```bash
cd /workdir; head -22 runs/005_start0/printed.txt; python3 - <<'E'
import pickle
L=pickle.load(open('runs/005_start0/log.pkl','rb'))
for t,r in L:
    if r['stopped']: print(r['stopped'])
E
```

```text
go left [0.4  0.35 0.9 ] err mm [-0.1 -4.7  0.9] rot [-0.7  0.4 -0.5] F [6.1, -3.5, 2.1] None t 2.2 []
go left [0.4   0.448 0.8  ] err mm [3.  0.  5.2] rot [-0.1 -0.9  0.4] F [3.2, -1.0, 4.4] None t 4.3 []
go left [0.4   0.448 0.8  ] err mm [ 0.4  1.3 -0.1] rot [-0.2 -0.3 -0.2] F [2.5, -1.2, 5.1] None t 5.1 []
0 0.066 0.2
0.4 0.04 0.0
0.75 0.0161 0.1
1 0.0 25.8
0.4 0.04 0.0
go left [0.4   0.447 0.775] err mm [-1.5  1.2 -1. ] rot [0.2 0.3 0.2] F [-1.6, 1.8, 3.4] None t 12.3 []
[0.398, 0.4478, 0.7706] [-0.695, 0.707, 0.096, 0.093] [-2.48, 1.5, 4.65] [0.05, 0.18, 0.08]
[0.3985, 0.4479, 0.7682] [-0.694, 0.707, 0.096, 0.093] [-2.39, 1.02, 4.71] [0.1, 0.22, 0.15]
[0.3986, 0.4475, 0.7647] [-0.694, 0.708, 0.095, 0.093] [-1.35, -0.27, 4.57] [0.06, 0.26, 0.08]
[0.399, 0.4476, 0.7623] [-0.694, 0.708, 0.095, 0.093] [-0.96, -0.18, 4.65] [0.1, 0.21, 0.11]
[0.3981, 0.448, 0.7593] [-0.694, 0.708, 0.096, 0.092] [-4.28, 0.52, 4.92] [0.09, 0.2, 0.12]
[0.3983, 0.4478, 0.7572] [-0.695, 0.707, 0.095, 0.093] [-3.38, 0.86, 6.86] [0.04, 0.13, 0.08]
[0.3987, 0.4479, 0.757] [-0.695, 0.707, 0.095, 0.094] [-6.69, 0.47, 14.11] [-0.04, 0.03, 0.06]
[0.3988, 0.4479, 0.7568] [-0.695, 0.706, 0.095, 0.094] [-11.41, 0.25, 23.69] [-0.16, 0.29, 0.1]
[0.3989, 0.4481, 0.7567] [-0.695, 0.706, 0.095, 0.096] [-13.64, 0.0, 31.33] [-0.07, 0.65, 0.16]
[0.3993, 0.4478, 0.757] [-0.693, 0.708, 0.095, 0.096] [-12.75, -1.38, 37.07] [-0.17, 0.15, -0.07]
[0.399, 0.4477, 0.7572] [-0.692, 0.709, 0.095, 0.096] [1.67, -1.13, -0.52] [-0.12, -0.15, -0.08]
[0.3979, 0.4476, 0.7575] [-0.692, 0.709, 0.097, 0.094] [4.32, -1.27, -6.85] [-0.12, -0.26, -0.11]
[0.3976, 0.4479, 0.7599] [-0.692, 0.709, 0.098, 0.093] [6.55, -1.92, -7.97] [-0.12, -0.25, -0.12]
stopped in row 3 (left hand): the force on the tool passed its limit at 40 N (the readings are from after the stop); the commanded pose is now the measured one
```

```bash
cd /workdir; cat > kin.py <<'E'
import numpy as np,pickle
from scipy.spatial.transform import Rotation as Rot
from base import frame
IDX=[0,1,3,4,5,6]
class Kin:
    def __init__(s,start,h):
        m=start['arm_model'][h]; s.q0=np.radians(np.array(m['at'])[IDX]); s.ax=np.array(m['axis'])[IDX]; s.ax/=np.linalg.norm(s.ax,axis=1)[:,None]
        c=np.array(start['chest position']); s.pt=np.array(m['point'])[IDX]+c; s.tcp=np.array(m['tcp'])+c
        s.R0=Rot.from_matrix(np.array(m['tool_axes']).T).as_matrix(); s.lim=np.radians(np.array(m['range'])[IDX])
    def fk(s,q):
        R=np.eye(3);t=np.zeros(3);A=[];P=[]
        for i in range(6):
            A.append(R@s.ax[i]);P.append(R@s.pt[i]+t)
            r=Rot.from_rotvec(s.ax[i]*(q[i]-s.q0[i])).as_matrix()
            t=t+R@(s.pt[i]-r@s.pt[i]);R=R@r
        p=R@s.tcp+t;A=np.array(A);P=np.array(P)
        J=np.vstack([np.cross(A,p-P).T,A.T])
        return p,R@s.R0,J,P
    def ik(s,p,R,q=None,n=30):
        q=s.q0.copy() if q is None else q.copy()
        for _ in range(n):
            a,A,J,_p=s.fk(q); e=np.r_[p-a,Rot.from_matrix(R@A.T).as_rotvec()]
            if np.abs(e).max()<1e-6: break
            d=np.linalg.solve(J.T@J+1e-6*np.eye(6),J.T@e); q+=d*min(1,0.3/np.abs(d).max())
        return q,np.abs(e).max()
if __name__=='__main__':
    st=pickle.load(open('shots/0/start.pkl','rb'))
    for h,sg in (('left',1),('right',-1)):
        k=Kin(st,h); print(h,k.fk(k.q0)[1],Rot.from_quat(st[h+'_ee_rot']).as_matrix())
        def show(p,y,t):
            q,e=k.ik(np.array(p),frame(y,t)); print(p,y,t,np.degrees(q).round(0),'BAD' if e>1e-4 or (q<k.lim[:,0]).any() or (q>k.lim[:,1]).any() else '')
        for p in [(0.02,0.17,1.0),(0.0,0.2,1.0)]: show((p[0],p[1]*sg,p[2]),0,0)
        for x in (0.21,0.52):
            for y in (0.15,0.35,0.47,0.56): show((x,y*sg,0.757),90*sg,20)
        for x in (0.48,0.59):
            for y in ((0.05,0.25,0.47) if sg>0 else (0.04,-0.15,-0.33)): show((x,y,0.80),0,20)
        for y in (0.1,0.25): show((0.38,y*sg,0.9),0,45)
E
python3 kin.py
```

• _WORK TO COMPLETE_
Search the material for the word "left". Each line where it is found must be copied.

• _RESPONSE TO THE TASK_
go left [0.4  0.35 0.9 ] err mm [-0.1 -4.7  0.9] rot [-0.7  0.4 -0.5] F [6.1, -3.5, 2.1] None t 2.2 []
go left [0.4   0.448 0.8  ] err mm [3.  0.  5.2] rot [-0.1 -0.9  0.4] F [3.2, -1.0, 4.4] None t 4.3 []
go left [0.4   0.448 0.8  ] err mm [ 0.4  1.3 -0.1] rot [-0.2 -0.3 -0.2] F [2.5, -1.2, 5.1] None t 5.1 []
go left [0.4   0.447 0.775] err mm [-1.5  1.2 -1. ] rot [0.2 0.3 0.2] F [-1.6, 1.8, 3.4] None t 12.3 []
stopped in row 3 (left hand): the force on the tool passed its limit at 40 N (the readings are from after the stop); the commanded pose is now the measured one
    for h,sg in (('left',1),('right',-1)):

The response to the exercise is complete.